Use Javascript in conjunction with AJAX for data retrieval to render your UI controls client-side.
Create serverside wrappers in the form of control tags for your client-side component renderer.
This is how I've been working for ages now, and it's fast, reliable, testable and organized.
It does take some time to setup a decent framework for this working method, but eventually it will rule.
I rather have no spaghetti code like MVC. Been there with PERL/PHP and classic ASP.
Everything I've read about asp.net MVC says that it is able to serve up more page requests than asp.net webforms.
I have some doubts about its stability and security though. Both of these stem from the fact that it's not even released and even with the RC we saw some changes to the framework. I am sure there will be more changes as time goes on and things are found. It's new so there are not really "best practices" out for it and there is a not a wealth of experience out there detailing the small issues or gotchas that you might run into.

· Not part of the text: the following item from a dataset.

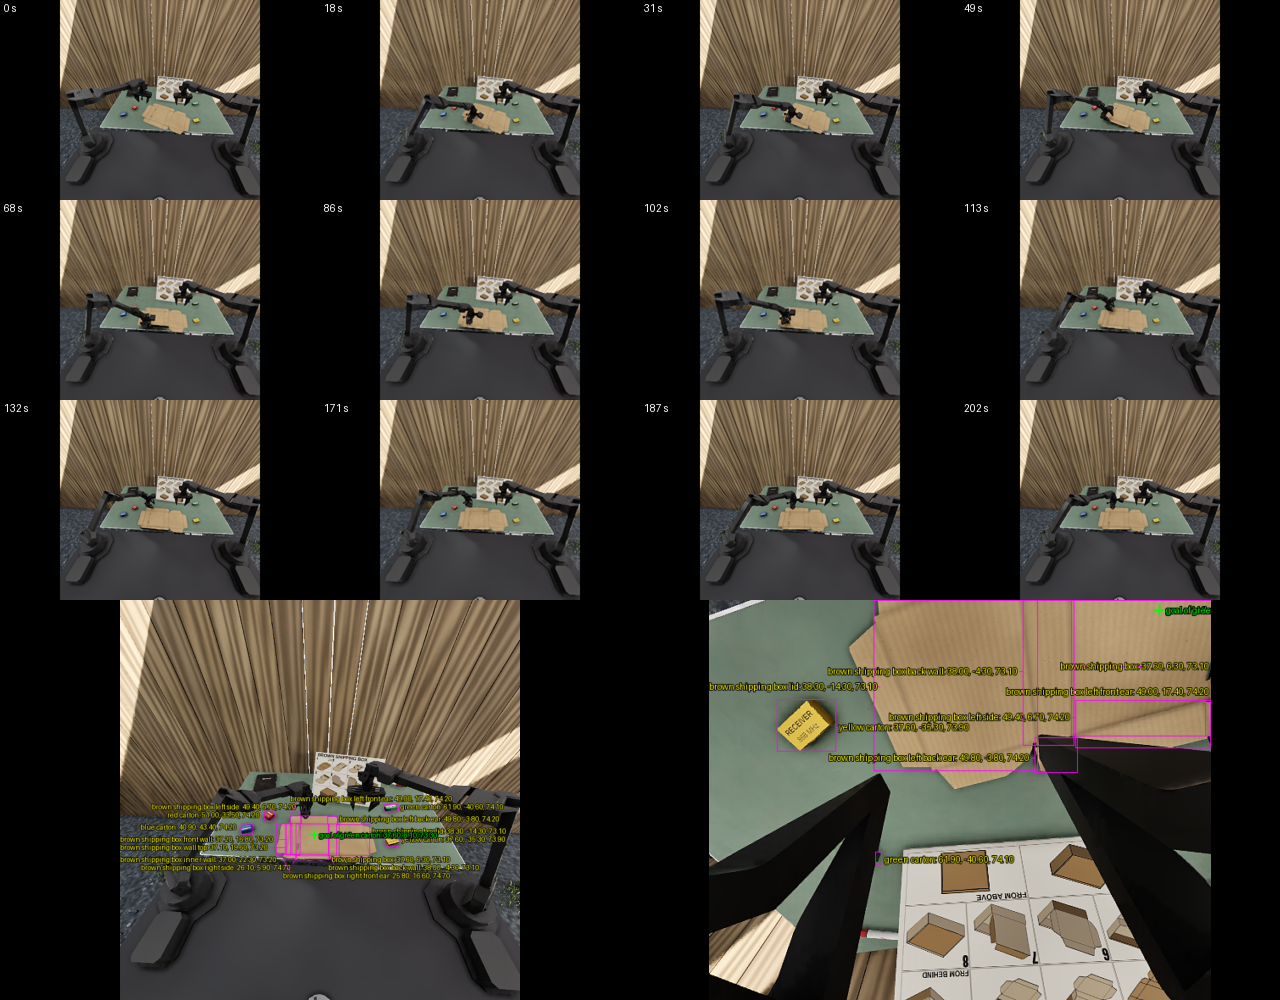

I've been using it and it does result in smaller pages and faster performance. But there are so many things I can do in webforms that I have no idea how to do with mvc because mvc does not promote the use of the webforms controls.
If you're able to use stored procedures then you don't need a big middle-tier like those generated by MVC. All you have to do is pass XML to your stored procs through a simple HTTP handler, get results back from a stored proc, and convert the results to JSON. MVC and other middle-tier stuff only serves to make money for companies that sell IDEs like VS.